El pasado 6 de mayo se colocó una placa creada por el artista valenciano para conmemorar los 70 años del campo de concentración de Mauthausen. Tres meses después y sin previo aviso, la misma fue retirada por considerarla ¡amoral!

En cuanto se conoció la noticia Antonio Camaró y el alcalde de Xirivella, Michel Mountaner pusieron rumbo a Austria en un vuelo nocturno.

Refutadas las explicaciones aportadas por la dirección del centro austriaco, éste ha prometido volver a colocarla con un texto que mencione su simbología.

¿Amoral? Amoral es el indescriptible sufrimiento que se desató allí, entre aquellas paredes, y no la obra de Antonio Camaró, que describe el horror y la barbarie humana según su percepción de aquel hecho.

La obra de Camaró se muestra premeditadamente al ojo o neurona visual un tanto goyesca, infernal y dolorosa, y además consigue expresar una visión y un ritmo diabólico: el hombre tortura y se come al hombre, lo mancilla, lo desnuda y lo aterroriza para que pierda toda su dignidad. Es una obra que está destinada a que recordemos el experimento y asesinato de miles de seres humanos, entre los que se encontraban casi cinco mil españoles.

Amoral -señalan- es evidente que los seres humanos no responden todos por igual frente a las obras de arte. Resulta algo azaroso interpretar lo que el artista ha querido expresar con su obra. Cada uno forma en su cerebro una particular emoción e interpretación en función de la calidad y precisión de la obra y también del nivel de conciencia del que la observa. Ahora bien, si la mente está enferma, es tan fácil autoengañarnos.

Antonio Camaró nos pinta igualmente a los intelectuales y héroes del siglo pasado, como al hombre y a la mujer vacíos de contenido actuales.

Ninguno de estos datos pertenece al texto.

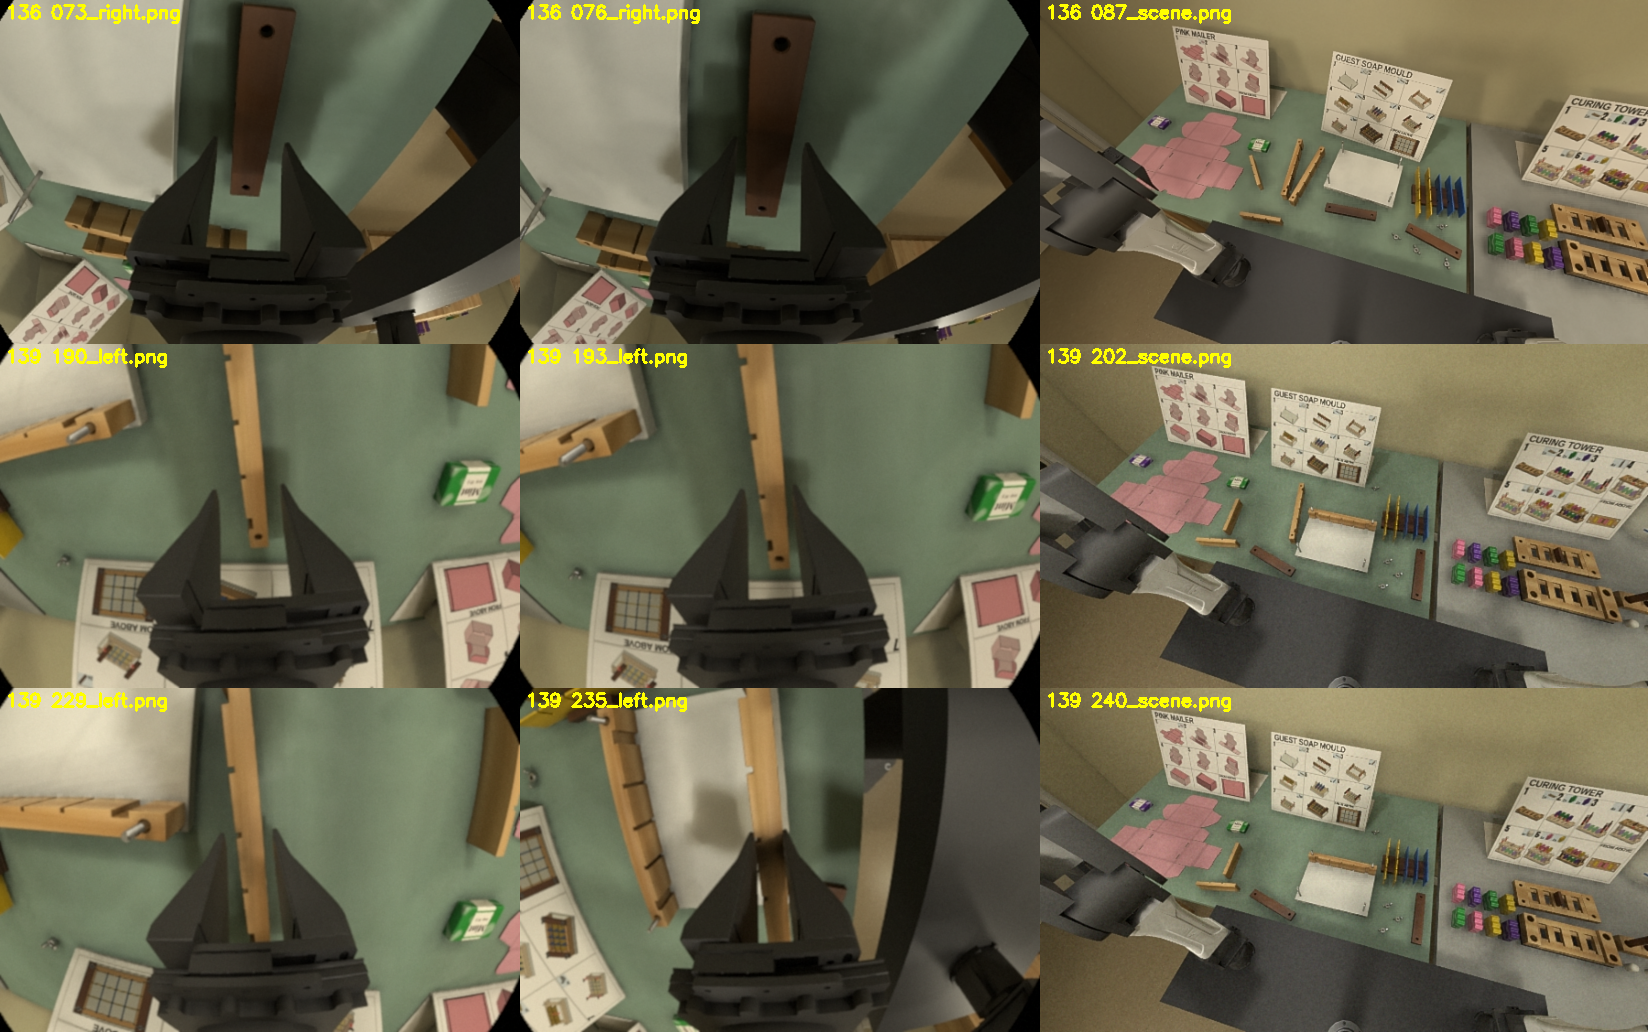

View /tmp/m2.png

En esta ocasión, su controvertida obra es como una lupa que muestra lo disforme que puede llegar a ser el hombre para con su semejante.

En palabras expresadas por el autor: La obra es un alegato contra todo totalitarismo y barbarie. Simboliza el horror y la monstruosidad que padecieron los seres humanos que estuvieron entre los muros de Mauthausen. Y añade: Es una muestra para homenajear a los 4.427 españoles muertos de los 7.000 que estuvieron sufriendo con sus propias carnes aquel Babel Infernal, y a la vez quiero que sea un grito para que nunca jamás se repita este tipo de acto contra la humanidad.

De ahí el título de la obra del artista Antonio Camaró:

NUNCA MÁS AL HORROR Y LA BARBARIE.

La misma fue colocada por la AMICAL (Memoria Histórica de Mauthausen), y la FVMP (Federació Valenciana de Municipis i Províncies). Se trata de un dibujo en blanco y negro grabado en una placa de metal.

La obra de Camaró refleja en 30 X 40 cm. un “hecho histórico lamentable” que queda informatizado en el trabajo de sus líneas y curvas que expresan lo que no se debe repetir.

Ahora comunican que van a recolocarla en la sección española del centro, olvidando quizás que no hay una cultura local, sino que toda cultura es universal. Y lo que ocurrió se puede repetir en cualquier lugar del globo terráqueo.

La Cultura es Paz, y la Paz es Cultura, decía el profesor, artista, poeta, escritor y figura pública, Nicolás Roerich.

La Cultura es el medio de la coexistencia pacífica. Él no se cansaba de repetir acerca de la necesidad de una Nueva Humanidad basada en los pilares de la Ética, Ciencia, Cultura y Belleza. El camino hacia el Nuevo Mundo pasa por una “acción justa” (Ética Viva) llevada a cabo por gente preparada y por un alto nivel profesional, y a través de organizaciones sociales de completa confianza. Y a partir de ahí nació la Bandera de la Paz y del mundo a través de la Cultura.

Por eso Nicolás Roerich creó El Pacto Roerich por la Paz, señalando en sus artículos el hecho de que las obras y creaciones artísticas son neutrales, y pertenecen al pueblo no a los políticos. Y añade: Nuestro pasado está lleno de destrucciones deliberadas, tristes e irreparables. ¡Estemos en guardia! 

Pues bien, el pintor Antonio Camaró nos advierte de esto mismo desde su sensibilidad y amor al ser humano.

Los países deben de propiciar estos valores y para ello sus gobernantes deben tener estas cualidades éticas, universales y no partidistas. Si no es así, los pueblos acumularán una gran carga de energía psíquica negativa, y con esta carga será imposible evitar un desastre local, y más tarde, con la suma de otros muchos más, el cataclismo será global e inevitable. ¿es esto lo que queremos?